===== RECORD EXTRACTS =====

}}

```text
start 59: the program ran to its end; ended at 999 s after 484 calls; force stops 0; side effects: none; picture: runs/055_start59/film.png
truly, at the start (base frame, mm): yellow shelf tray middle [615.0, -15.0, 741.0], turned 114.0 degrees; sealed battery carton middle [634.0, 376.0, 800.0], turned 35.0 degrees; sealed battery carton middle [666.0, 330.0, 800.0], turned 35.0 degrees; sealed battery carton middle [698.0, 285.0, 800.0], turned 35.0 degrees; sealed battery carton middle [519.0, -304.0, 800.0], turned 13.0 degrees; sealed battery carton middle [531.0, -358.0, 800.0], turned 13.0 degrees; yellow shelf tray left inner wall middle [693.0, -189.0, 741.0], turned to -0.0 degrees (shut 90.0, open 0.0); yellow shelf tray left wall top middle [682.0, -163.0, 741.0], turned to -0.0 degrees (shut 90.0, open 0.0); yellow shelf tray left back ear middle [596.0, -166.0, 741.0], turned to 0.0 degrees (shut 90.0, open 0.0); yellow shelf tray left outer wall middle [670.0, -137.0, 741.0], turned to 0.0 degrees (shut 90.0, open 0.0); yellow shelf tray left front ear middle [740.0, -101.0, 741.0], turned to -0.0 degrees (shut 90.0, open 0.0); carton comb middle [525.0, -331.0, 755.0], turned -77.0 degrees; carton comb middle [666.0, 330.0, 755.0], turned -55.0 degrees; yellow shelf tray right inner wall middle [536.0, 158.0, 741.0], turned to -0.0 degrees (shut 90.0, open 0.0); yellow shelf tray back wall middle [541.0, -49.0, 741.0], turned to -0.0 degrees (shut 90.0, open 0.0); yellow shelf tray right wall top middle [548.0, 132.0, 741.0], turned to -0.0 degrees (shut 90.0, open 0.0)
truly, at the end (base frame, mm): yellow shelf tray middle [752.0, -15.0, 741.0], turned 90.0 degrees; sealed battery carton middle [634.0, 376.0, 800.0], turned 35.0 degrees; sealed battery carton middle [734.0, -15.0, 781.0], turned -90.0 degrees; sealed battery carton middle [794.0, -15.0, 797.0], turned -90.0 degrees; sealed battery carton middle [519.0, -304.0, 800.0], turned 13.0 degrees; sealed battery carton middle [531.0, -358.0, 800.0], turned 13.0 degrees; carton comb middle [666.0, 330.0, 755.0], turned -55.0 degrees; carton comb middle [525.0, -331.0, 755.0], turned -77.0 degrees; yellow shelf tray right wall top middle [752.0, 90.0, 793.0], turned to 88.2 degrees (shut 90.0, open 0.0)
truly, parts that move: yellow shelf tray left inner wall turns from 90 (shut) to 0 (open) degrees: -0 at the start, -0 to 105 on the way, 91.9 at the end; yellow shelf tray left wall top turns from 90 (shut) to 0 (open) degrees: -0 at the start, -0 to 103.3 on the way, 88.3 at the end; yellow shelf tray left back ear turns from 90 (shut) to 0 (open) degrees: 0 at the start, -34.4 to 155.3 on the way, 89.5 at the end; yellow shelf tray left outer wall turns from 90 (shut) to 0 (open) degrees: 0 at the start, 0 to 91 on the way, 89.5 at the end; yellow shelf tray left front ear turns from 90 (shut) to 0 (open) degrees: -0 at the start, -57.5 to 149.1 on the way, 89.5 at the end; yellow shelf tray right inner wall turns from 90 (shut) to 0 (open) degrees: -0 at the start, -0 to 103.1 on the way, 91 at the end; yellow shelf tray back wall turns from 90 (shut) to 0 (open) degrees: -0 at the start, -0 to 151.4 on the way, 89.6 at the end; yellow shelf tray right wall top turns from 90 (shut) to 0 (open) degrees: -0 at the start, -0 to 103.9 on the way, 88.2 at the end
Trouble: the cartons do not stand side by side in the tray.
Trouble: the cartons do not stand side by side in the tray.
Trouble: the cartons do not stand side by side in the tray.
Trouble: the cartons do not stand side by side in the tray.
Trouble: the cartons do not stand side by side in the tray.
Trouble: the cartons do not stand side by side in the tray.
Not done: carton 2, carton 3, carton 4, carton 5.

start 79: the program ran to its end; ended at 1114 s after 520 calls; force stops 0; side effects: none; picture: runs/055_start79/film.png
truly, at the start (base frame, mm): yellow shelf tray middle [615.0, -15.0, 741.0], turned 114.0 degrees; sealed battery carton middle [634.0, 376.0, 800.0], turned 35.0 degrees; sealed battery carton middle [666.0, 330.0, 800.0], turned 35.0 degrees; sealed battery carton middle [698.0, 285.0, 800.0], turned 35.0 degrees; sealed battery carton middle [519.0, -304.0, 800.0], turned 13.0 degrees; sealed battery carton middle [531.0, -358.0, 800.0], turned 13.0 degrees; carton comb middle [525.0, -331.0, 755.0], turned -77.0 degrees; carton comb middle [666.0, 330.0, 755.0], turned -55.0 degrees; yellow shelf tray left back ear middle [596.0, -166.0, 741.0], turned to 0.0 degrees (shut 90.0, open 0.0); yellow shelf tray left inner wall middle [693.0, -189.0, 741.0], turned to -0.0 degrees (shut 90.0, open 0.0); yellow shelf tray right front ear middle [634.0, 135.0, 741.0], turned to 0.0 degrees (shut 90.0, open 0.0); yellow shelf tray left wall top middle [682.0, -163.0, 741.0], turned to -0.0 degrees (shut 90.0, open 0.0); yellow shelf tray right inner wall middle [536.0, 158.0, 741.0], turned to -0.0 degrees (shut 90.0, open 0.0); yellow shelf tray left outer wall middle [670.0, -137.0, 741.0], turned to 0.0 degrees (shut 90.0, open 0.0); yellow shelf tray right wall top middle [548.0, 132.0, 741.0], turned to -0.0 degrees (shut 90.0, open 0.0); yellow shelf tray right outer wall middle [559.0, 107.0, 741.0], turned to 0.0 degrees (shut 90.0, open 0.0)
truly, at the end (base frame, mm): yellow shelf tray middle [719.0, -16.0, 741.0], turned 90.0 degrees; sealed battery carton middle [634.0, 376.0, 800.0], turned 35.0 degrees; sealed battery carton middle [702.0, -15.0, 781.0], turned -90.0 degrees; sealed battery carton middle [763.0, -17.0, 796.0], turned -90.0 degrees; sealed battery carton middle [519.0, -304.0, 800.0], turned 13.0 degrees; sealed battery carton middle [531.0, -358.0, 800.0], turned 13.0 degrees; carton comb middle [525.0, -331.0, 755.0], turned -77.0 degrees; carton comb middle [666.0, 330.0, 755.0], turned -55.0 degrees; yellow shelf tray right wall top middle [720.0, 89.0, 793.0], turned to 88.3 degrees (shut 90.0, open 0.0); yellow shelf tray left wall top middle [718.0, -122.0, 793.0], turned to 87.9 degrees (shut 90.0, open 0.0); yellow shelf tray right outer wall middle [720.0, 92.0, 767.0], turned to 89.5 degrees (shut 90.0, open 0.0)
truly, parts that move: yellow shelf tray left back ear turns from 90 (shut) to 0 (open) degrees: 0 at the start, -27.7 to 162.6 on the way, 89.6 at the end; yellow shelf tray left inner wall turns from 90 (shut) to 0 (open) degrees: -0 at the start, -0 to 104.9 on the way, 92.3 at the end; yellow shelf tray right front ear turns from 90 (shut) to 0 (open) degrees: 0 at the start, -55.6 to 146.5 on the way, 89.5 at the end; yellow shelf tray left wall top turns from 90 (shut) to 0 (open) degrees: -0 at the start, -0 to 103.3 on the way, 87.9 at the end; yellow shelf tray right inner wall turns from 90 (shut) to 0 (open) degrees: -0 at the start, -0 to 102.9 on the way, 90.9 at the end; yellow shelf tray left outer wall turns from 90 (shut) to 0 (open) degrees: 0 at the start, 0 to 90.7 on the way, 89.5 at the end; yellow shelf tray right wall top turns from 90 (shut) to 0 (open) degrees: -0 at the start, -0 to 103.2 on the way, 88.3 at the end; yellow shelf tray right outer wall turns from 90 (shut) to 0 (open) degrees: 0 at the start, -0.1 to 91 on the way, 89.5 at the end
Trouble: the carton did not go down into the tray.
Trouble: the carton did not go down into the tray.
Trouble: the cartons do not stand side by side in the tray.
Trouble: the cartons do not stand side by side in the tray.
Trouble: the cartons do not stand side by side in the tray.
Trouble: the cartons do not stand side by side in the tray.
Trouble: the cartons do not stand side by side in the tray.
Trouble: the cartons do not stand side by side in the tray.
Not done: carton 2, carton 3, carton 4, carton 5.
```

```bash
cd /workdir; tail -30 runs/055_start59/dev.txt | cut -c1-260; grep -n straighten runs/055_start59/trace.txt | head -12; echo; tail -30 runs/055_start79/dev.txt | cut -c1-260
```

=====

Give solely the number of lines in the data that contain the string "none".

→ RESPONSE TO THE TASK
2